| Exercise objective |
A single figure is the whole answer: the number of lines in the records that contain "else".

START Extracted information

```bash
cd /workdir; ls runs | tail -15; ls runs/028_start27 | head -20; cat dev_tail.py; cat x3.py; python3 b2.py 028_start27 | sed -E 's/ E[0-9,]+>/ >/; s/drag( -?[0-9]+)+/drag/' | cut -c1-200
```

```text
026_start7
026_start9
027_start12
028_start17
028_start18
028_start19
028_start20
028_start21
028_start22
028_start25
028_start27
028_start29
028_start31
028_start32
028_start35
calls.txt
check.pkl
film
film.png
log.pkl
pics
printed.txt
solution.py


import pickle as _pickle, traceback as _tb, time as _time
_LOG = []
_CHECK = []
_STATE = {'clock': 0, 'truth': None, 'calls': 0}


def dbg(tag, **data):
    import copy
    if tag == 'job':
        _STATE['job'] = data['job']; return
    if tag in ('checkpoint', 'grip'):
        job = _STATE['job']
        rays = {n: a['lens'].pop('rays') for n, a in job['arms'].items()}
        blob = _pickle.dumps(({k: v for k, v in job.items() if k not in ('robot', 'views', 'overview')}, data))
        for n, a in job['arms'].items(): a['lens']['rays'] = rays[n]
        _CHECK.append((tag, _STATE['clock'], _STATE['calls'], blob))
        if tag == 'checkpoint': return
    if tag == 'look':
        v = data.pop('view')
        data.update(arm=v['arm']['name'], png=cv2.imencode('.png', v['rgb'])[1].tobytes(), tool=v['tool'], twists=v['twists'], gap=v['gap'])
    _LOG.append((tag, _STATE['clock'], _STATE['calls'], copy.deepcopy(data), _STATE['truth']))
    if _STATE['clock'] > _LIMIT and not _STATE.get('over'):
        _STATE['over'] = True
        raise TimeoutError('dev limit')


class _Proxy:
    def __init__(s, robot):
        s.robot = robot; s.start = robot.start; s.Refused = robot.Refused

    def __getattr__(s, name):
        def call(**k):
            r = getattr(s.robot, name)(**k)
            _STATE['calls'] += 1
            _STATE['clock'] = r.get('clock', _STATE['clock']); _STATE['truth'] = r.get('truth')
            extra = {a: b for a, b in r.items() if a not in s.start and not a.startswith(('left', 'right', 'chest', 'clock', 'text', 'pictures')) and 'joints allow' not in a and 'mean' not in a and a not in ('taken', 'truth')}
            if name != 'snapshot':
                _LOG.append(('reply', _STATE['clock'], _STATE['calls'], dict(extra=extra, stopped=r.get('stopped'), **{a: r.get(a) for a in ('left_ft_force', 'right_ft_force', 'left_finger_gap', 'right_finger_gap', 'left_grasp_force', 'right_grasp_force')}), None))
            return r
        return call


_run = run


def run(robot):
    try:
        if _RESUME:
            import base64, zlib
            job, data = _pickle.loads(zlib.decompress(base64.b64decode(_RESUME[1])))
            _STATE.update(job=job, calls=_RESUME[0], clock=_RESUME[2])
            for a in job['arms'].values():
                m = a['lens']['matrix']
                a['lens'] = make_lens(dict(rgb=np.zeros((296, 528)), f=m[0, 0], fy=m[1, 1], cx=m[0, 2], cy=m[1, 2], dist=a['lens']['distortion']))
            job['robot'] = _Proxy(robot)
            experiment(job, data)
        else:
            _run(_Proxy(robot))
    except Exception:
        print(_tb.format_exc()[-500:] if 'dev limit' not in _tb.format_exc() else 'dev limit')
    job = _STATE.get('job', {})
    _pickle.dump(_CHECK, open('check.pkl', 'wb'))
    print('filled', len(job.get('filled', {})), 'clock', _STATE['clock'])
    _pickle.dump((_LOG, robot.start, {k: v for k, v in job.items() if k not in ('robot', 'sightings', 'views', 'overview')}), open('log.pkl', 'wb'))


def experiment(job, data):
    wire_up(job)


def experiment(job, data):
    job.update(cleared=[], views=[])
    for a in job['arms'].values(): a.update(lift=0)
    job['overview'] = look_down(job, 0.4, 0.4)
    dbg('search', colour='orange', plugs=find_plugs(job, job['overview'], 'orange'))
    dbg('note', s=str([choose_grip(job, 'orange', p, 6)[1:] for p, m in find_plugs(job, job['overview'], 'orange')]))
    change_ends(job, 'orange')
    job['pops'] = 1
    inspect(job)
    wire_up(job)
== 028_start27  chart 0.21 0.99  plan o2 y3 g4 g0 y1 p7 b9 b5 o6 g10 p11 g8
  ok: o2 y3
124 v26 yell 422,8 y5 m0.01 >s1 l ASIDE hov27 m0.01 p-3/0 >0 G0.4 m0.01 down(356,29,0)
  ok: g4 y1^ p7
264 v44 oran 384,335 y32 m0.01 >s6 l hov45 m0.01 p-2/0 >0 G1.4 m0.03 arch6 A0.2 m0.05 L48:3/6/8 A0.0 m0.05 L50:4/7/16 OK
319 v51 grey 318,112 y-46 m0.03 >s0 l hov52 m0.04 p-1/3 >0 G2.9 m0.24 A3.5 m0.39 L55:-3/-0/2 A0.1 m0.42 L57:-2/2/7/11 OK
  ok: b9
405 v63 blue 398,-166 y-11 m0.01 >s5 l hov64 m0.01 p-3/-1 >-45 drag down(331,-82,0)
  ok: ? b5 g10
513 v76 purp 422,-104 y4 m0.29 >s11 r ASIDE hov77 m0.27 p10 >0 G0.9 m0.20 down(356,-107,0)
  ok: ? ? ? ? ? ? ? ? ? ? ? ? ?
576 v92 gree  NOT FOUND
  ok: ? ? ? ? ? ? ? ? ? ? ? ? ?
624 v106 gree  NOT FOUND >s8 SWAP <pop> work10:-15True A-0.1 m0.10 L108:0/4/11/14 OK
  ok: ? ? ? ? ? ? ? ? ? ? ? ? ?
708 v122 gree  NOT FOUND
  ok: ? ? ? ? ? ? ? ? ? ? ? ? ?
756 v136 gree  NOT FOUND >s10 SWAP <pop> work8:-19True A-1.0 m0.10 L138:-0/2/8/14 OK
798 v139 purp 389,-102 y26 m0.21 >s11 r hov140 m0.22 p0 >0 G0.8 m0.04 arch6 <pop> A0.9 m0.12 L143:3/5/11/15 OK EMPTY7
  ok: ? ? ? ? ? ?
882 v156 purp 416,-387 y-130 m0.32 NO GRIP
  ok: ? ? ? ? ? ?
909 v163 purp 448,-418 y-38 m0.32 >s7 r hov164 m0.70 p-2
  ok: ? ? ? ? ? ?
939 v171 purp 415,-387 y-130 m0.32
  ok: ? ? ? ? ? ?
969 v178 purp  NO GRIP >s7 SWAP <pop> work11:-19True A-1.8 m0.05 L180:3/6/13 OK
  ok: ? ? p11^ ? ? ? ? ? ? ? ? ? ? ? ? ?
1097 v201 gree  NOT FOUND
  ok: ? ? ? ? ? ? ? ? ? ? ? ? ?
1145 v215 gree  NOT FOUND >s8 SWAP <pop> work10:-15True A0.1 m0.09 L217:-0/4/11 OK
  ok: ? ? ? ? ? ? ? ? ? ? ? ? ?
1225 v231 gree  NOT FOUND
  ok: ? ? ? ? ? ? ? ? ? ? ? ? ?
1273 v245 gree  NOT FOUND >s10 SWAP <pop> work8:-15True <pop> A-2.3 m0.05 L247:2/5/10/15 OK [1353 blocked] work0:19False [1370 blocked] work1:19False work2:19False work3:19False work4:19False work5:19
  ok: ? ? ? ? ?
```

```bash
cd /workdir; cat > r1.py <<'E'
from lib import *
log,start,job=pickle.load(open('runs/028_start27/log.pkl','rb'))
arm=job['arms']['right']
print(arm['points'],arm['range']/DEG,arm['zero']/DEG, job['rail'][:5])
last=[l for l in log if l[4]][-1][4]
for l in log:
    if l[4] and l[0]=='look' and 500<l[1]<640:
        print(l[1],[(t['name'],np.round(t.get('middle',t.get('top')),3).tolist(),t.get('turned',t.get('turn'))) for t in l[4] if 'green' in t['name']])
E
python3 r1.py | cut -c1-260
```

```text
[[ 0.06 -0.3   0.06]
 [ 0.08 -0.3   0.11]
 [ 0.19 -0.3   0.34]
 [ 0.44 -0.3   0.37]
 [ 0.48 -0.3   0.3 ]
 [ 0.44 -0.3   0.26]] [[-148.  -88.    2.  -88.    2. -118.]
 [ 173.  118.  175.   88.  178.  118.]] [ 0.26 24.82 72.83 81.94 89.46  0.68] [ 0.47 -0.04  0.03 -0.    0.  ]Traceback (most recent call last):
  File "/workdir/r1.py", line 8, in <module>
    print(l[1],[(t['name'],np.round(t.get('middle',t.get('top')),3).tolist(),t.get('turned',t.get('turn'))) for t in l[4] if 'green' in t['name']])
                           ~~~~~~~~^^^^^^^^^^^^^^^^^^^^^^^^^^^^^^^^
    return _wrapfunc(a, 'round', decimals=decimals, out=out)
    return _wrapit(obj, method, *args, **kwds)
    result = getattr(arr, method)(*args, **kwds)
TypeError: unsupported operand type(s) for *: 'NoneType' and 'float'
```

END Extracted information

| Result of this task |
2